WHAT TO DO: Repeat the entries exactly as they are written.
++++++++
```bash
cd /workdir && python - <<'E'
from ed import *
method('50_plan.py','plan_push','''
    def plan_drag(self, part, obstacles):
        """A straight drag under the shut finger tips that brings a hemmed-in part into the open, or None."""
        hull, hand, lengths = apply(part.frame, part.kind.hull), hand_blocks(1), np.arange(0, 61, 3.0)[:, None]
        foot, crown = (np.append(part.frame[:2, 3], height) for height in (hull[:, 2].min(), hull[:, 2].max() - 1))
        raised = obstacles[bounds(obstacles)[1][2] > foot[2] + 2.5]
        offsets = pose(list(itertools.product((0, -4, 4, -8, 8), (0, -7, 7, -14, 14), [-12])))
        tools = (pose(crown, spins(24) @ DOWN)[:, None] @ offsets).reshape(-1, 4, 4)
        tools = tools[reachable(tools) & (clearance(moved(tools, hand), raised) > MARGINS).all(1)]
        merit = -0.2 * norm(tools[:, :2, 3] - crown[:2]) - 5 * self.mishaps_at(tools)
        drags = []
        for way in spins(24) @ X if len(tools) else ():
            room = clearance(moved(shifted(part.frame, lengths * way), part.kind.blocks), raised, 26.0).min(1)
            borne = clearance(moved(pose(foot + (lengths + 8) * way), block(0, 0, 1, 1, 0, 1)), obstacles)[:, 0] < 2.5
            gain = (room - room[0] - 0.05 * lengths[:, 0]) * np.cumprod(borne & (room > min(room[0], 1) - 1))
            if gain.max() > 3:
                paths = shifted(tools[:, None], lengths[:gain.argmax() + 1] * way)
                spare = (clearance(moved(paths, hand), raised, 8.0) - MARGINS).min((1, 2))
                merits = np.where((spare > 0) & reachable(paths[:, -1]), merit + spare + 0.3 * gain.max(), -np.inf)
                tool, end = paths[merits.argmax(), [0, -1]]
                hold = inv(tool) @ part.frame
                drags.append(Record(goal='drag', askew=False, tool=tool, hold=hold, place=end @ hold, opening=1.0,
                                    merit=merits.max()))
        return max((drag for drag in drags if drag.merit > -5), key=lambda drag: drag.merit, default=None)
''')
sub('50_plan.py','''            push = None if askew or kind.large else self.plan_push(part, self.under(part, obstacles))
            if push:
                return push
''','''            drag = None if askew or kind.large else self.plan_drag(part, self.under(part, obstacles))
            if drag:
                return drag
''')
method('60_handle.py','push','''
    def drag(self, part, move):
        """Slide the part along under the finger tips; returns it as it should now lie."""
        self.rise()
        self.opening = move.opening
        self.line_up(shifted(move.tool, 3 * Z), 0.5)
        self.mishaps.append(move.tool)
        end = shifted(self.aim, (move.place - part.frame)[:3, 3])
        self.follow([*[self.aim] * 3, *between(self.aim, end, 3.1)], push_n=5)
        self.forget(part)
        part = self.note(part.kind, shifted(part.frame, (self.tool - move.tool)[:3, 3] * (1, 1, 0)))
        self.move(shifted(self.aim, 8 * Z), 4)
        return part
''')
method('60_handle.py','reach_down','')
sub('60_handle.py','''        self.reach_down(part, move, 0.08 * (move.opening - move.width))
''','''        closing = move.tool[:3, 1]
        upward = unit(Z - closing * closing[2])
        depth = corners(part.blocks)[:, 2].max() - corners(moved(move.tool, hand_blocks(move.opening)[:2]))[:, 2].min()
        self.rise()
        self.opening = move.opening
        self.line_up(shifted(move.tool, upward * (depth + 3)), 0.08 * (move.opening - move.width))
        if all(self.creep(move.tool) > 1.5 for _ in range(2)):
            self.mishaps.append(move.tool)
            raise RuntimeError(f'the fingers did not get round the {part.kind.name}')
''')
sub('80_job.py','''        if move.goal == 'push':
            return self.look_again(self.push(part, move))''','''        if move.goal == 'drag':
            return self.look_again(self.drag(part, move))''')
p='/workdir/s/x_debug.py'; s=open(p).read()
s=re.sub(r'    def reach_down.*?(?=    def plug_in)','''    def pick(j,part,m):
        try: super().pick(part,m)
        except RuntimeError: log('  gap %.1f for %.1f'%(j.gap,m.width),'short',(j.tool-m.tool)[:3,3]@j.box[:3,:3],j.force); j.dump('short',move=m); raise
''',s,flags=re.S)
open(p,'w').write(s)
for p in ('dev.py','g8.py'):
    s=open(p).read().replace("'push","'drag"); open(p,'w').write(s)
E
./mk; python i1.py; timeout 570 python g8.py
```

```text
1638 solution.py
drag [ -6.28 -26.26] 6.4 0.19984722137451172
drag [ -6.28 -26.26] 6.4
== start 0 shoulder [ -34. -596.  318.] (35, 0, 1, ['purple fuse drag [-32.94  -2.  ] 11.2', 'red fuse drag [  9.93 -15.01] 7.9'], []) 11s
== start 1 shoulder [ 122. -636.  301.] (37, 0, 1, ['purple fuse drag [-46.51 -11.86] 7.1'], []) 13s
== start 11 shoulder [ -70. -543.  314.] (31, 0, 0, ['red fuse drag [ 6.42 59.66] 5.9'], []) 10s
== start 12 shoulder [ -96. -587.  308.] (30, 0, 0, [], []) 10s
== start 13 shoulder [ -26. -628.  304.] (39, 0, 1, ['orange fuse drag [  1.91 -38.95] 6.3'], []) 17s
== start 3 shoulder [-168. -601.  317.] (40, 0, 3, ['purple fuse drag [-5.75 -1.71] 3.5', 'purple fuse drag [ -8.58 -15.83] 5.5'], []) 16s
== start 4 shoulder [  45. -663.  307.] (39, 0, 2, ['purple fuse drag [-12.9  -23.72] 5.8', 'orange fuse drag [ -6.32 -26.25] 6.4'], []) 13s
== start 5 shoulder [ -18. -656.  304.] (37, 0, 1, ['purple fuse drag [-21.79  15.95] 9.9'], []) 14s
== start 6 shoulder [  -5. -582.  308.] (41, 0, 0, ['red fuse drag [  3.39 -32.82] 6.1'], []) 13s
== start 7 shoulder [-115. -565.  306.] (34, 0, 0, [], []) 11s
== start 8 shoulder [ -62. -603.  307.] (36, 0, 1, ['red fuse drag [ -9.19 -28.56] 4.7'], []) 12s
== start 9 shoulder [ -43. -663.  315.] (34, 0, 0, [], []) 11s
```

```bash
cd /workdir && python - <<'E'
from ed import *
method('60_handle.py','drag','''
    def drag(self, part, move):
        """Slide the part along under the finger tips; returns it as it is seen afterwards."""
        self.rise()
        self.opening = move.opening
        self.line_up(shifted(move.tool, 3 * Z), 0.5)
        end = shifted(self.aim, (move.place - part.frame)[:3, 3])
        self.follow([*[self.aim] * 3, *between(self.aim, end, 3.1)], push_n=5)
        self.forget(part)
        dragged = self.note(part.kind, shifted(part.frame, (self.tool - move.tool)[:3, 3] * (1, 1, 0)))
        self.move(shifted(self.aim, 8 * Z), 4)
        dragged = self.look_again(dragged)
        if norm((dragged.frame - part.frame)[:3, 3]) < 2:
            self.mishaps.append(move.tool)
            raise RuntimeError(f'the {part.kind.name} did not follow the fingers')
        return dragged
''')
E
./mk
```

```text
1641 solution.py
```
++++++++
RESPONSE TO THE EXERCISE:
```bash
cd /workdir && python - <<'E'
from ed import *
method('50_plan.py','plan_push','''
    def plan_drag(self, part, obstacles):
        """A straight drag under the shut finger tips that brings a hemmed-in part into the open, or None."""
        hull, hand, lengths = apply(part.frame, part.kind.hull), hand_blocks(1), np.arange(0, 61, 3.0)[:, None]
        foot, crown = (np.append(part.frame[:2, 3], height) for height in (hull[:, 2].min(), hull[:, 2].max() - 1))
        raised = obstacles[bounds(obstacles)[1][2] > foot[2] + 2.5]
        offsets = pose(list(itertools.product((0, -4, 4, -8, 8), (0, -7, 7, -14, 14), [-12])))
        tools = (pose(crown, spins(24) @ DOWN)[:, None] @ offsets).reshape(-1, 4, 4)
        tools = tools[reachable(tools) & (clearance(moved(tools, hand), raised) > MARGINS).all(1)]
        merit = -0.2 * norm(tools[:, :2, 3] - crown[:2]) - 5 * self.mishaps_at(tools)
        drags = []
        for way in spins(24) @ X if len(tools) else ():
            room = clearance(moved(shifted(part.frame, lengths * way), part.kind.blocks), raised, 26.0).min(1)
            borne = clearance(moved(pose(foot + (lengths + 8) * way), block(0, 0, 1, 1, 0, 1)), obstacles)[:, 0] < 2.5
            gain = (room - room[0] - 0.05 * lengths[:, 0]) * np.cumprod(borne & (room > min(room[0], 1) - 1))
            if gain.max() > 3:
                paths = shifted(tools[:, None], lengths[:gain.argmax() + 1] * way)
                spare = (clearance(moved(paths, hand), raised, 8.0) - MARGINS).min((1, 2))
                merits = np.where((spare > 0) & reachable(paths[:, -1]), merit + spare + 0.3 * gain.max(), -np.inf)
                tool, end = paths[merits.argmax(), [0, -1]]
                hold = inv(tool) @ part.frame
                drags.append(Record(goal='drag', askew=False, tool=tool, hold=hold, place=end @ hold, opening=1.0,
                                    merit=merits.max()))
        return max((drag for drag in drags if drag.merit > -5), key=lambda drag: drag.merit, default=None)
''')
sub('50_plan.py','''            push = None if askew or kind.large else self.plan_push(part, self.under(part, obstacles))
            if push:
                return push
''','''            drag = None if askew or kind.large else self.plan_drag(part, self.under(part, obstacles))
            if drag:
                return drag
''')
method('60_handle.py','push','''
    def drag(self, part, move):
        """Slide the part along under the finger tips; returns it as it should now lie."""
        self.rise()
        self.opening = move.opening
        self.line_up(shifted(move.tool, 3 * Z), 0.5)
        self.mishaps.append(move.tool)
        end = shifted(self.aim, (move.place - part.frame)[:3, 3])
        self.follow([*[self.aim] * 3, *between(self.aim, end, 3.1)], push_n=5)
        self.forget(part)
        part = self.note(part.kind, shifted(part.frame, (self.tool - move.tool)[:3, 3] * (1, 1, 0)))
        self.move(shifted(self.aim, 8 * Z), 4)
        return part
''')
method('60_handle.py','reach_down','')
sub('60_handle.py','''        self.reach_down(part, move, 0.08 * (move.opening - move.width))
''','''        closing = move.tool[:3, 1]
        upward = unit(Z - closing * closing[2])
        depth = corners(part.blocks)[:, 2].max() - corners(moved(move.tool, hand_blocks(move.opening)[:2]))[:, 2].min()
        self.rise()
        self.opening = move.opening
        self.line_up(shifted(move.tool, upward * (depth + 3)), 0.08 * (move.opening - move.width))
        if all(self.creep(move.tool) > 1.5 for _ in range(2)):
            self.mishaps.append(move.tool)
            raise RuntimeError(f'the fingers did not get round the {part.kind.name}')
''')
sub('80_job.py','''        if move.goal == 'push':
            return self.look_again(self.push(part, move))''','''        if move.goal == 'drag':
            return self.look_again(self.drag(part, move))''')
p='/workdir/s/x_debug.py'; s=open(p).read()
s=re.sub(r'    def reach_down.*?(?=    def plug_in)','''    def pick(j,part,m):
        try: super().pick(part,m)
        except RuntimeError: log('  gap %.1f for %.1f'%(j.gap,m.width),'short',(j.tool-m.tool)[:3,3]@j.box[:3,:3],j.force); j.dump('short',move=m); raise
''',s,flags=re.S)
open(p,'w').write(s)
for p in ('dev.py','g8.py'):
    s=open(p).read().replace("'push","'drag"); open(p,'w').write(s)
E
./mk; python i1.py; timeout 570 python g8.py
```

```text
1638 solution.py
drag [ -6.28 -26.26] 6.4 0.19984722137451172
drag [ -6.28 -26.26] 6.4
== start 0 shoulder [ -34. -596.  318.] (35, 0, 1, ['purple fuse drag [-32.94  -2.  ] 11.2', 'red fuse drag [  9.93 -15.01] 7.9'], []) 11s
== start 1 shoulder [ 122. -636.  301.] (37, 0, 1, ['purple fuse drag [-46.51 -11.86] 7.1'], []) 13s
== start 11 shoulder [ -70. -543.  314.] (31, 0, 0, ['red fuse drag [ 6.42 59.66] 5.9'], []) 10s
== start 12 shoulder [ -96. -587.  308.] (30, 0, 0, [], []) 10s
== start 13 shoulder [ -26. -628.  304.] (39, 0, 1, ['orange fuse drag [  1.91 -38.95] 6.3'], []) 17s
== start 3 shoulder [-168. -601.  317.] (40, 0, 3, ['purple fuse drag [-5.75 -1.71] 3.5', 'purple fuse drag [ -8.58 -15.83] 5.5'], []) 16s
== start 4 shoulder [  45. -663.  307.] (39, 0, 2, ['purple fuse drag [-12.9  -23.72] 5.8', 'orange fuse drag [ -6.32 -26.25] 6.4'], []) 13s
== start 5 shoulder [ -18. -656.  304.] (37, 0, 1, ['purple fuse drag [-21.79  15.95] 9.9'], []) 14s
== start 6 shoulder [  -5. -582.  308.] (41, 0, 0, ['red fuse drag [  3.39 -32.82] 6.1'], []) 13s
== start 7 shoulder [-115. -565.  306.] (34, 0, 0, [], []) 11s
== start 8 shoulder [ -62. -603.  307.] (36, 0, 1, ['red fuse drag [ -9.19 -28.56] 4.7'], []) 12s
== start 9 shoulder [ -43. -663.  315.] (34, 0, 0, [], []) 11s
```

```bash
cd /workdir && python - <<'E'
from ed import *
method('60_handle.py','drag','''
    def drag(self, part, move):
        """Slide the part along under the finger tips; returns it as it is seen afterwards."""
        self.rise()
        self.opening = move.opening
        self.line_up(shifted(move.tool, 3 * Z), 0.5)
        end = shifted(self.aim, (move.place - part.frame)[:3, 3])
        self.follow([*[self.aim] * 3, *between(self.aim, end, 3.1)], push_n=5)
        self.forget(part)
        dragged = self.note(part.kind, shifted(part.frame, (self.tool - move.tool)[:3, 3] * (1, 1, 0)))
        self.move(shifted(self.aim, 8 * Z), 4)
        dragged = self.look_again(dragged)
        if norm((dragged.frame - part.frame)[:3, 3]) < 2:
            self.mishaps.append(move.tool)
            raise RuntimeError(f'the {part.kind.name} did not follow the fingers')
        return dragged
''')
E
./mk
```

```text
1641 solution.py
```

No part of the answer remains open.